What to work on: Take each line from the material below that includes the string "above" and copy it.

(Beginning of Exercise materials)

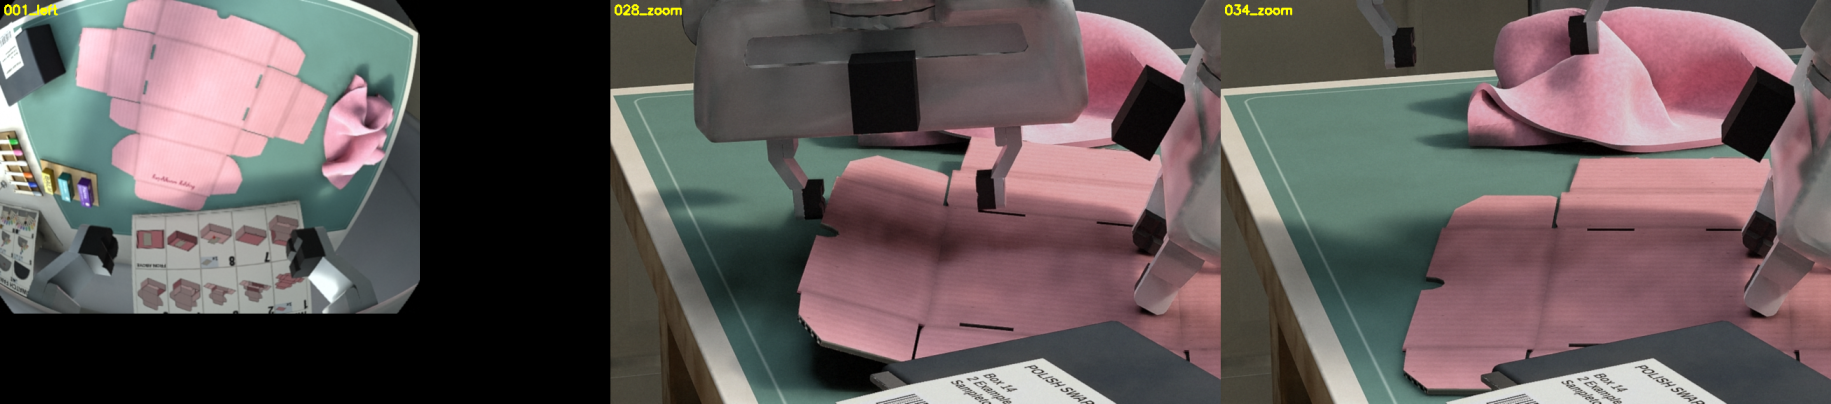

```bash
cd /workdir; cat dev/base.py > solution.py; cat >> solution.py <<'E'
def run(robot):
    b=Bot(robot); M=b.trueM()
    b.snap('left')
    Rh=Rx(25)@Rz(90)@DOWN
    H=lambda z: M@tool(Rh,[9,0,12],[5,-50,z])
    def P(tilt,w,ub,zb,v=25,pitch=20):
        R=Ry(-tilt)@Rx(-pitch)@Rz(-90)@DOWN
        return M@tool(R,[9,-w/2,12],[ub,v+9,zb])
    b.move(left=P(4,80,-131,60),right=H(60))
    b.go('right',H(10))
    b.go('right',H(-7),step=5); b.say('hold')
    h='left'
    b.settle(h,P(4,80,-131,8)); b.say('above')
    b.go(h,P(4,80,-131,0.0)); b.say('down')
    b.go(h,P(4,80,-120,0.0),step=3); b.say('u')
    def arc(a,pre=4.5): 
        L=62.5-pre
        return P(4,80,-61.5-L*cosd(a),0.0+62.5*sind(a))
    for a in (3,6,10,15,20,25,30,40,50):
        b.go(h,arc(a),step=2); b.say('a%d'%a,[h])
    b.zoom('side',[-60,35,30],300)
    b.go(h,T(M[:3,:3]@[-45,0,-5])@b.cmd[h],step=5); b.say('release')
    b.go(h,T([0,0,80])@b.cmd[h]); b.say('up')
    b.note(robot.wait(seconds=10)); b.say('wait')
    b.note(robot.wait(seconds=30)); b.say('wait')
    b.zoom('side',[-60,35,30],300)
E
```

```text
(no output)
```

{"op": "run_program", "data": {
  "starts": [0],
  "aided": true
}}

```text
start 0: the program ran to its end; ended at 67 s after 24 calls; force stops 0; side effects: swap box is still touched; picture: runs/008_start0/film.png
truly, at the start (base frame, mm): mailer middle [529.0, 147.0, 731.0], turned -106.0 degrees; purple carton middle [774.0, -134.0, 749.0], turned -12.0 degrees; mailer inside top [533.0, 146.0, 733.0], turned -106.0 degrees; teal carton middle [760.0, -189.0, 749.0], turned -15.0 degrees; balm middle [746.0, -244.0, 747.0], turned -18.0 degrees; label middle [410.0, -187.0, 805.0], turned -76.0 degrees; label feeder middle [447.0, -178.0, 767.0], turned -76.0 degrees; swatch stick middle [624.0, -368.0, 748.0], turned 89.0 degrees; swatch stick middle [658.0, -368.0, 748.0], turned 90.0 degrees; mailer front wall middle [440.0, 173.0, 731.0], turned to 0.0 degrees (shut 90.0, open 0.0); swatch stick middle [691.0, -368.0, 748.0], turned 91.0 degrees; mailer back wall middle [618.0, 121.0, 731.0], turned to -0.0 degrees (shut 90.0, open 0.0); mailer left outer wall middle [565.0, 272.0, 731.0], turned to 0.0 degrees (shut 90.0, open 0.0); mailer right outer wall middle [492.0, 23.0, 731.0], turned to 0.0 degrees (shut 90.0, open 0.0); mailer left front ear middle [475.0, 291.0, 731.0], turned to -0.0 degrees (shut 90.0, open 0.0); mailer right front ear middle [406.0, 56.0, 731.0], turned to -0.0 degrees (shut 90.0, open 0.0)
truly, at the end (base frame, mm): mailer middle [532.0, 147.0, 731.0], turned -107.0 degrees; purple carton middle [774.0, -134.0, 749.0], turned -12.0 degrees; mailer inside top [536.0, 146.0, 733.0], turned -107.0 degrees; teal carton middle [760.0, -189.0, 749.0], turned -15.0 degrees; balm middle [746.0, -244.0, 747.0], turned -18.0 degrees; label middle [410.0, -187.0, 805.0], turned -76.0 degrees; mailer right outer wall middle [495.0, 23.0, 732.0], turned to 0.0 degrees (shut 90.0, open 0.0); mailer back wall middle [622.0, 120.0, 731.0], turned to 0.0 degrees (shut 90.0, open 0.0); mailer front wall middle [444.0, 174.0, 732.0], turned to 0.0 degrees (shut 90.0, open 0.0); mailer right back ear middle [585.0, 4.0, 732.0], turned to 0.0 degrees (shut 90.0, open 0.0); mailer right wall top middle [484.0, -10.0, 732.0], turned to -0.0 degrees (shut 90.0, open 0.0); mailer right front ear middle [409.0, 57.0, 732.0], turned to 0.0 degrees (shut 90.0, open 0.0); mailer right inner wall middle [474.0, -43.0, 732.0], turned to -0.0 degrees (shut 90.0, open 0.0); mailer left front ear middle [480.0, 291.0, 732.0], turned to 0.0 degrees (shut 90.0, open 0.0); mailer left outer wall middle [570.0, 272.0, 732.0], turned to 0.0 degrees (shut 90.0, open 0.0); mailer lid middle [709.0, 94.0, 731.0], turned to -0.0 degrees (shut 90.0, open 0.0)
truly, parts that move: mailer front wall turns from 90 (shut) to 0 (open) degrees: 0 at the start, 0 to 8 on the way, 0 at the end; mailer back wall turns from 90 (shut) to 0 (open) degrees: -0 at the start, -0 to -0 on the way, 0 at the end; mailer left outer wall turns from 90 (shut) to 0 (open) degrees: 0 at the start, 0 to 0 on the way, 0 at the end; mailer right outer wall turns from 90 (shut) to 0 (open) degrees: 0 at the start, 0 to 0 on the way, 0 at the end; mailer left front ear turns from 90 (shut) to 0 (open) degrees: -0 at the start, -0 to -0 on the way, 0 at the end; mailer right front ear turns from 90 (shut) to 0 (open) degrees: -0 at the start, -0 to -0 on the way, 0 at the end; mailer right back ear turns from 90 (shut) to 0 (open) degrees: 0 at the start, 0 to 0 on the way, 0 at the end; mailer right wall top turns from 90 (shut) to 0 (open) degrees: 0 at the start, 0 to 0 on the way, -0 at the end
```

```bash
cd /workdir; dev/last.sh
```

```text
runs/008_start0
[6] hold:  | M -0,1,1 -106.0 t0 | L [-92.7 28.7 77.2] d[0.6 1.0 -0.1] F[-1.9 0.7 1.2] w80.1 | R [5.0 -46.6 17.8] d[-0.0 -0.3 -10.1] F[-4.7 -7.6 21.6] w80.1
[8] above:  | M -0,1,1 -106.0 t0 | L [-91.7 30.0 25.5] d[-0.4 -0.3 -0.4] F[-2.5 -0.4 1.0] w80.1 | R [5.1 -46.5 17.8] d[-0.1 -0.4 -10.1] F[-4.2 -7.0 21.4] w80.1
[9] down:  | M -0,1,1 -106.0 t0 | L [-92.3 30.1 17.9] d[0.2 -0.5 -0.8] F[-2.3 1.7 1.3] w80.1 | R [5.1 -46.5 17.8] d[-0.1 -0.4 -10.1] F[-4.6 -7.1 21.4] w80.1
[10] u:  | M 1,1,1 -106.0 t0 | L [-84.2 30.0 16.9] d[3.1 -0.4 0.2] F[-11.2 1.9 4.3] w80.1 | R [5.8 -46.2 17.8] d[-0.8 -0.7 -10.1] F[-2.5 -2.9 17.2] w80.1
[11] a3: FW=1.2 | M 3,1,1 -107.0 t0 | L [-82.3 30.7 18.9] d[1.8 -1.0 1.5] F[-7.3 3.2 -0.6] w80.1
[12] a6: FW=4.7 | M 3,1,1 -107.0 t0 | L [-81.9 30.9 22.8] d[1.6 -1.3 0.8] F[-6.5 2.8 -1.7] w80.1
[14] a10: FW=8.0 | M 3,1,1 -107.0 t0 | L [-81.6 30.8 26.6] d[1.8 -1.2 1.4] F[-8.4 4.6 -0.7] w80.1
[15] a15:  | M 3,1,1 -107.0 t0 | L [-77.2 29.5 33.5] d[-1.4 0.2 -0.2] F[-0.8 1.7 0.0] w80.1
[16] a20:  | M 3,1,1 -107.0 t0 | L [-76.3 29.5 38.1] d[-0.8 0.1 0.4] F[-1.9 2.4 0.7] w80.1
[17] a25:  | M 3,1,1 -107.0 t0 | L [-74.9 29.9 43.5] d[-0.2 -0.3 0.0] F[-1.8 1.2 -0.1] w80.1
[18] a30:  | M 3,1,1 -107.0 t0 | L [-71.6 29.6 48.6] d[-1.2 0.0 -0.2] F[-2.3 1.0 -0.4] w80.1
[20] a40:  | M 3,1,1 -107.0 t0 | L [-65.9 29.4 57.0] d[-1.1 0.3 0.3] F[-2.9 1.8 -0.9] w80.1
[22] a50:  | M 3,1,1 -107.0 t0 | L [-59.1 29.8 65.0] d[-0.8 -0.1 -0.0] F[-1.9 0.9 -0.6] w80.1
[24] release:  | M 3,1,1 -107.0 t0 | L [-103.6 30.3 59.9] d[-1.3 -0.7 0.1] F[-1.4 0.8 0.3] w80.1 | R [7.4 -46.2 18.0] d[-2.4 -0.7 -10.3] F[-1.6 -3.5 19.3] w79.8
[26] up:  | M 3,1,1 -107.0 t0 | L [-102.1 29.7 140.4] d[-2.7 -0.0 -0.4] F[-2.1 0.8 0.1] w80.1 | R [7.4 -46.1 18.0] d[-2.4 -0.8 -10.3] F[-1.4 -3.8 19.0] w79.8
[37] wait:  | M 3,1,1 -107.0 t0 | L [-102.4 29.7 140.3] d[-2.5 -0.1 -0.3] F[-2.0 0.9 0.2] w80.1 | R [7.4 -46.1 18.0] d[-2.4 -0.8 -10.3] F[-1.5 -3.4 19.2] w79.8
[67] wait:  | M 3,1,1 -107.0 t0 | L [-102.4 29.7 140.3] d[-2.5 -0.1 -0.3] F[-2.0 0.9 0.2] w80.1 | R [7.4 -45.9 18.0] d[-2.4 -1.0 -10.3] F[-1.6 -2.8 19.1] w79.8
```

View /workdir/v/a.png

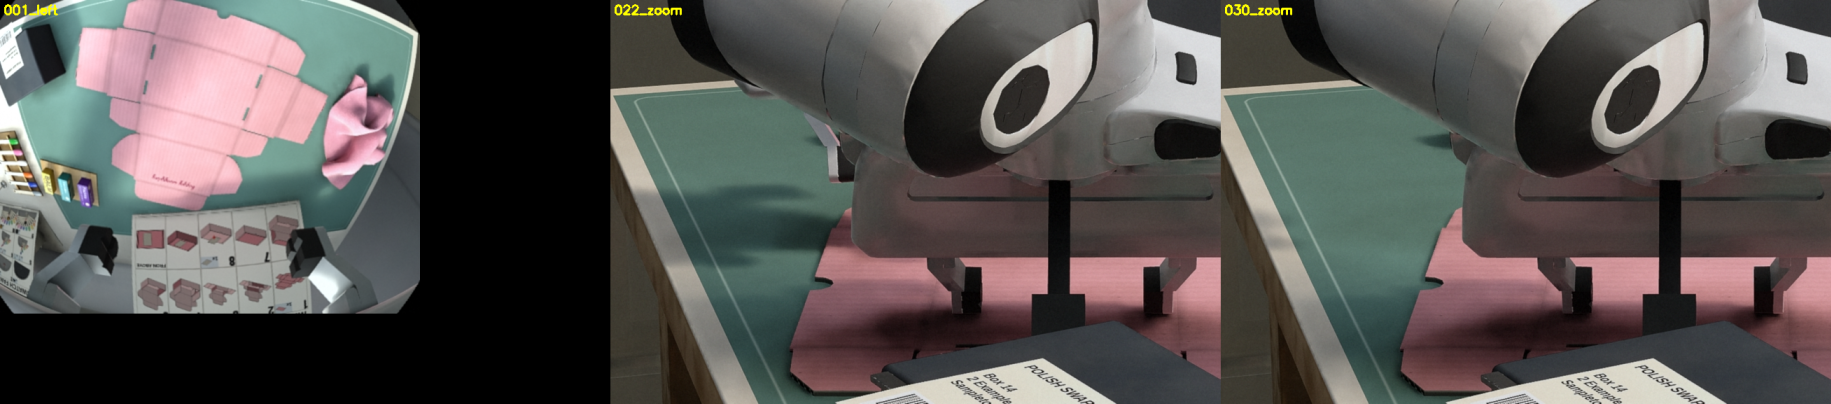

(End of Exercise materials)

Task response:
    b.settle(h,P(4,80,-131,8)); b.say('above')
[8] above:  | M -0,1,1 -106.0 t0 | L [-91.7 30.0 25.5] d[-0.4 -0.3 -0.4] F[-2.5 -0.4 1.0] w80.1 | R [5.1 -46.5 17.8] d[-0.1 -0.4 -10.1] F[-4.2 -7.0 21.4] w80.1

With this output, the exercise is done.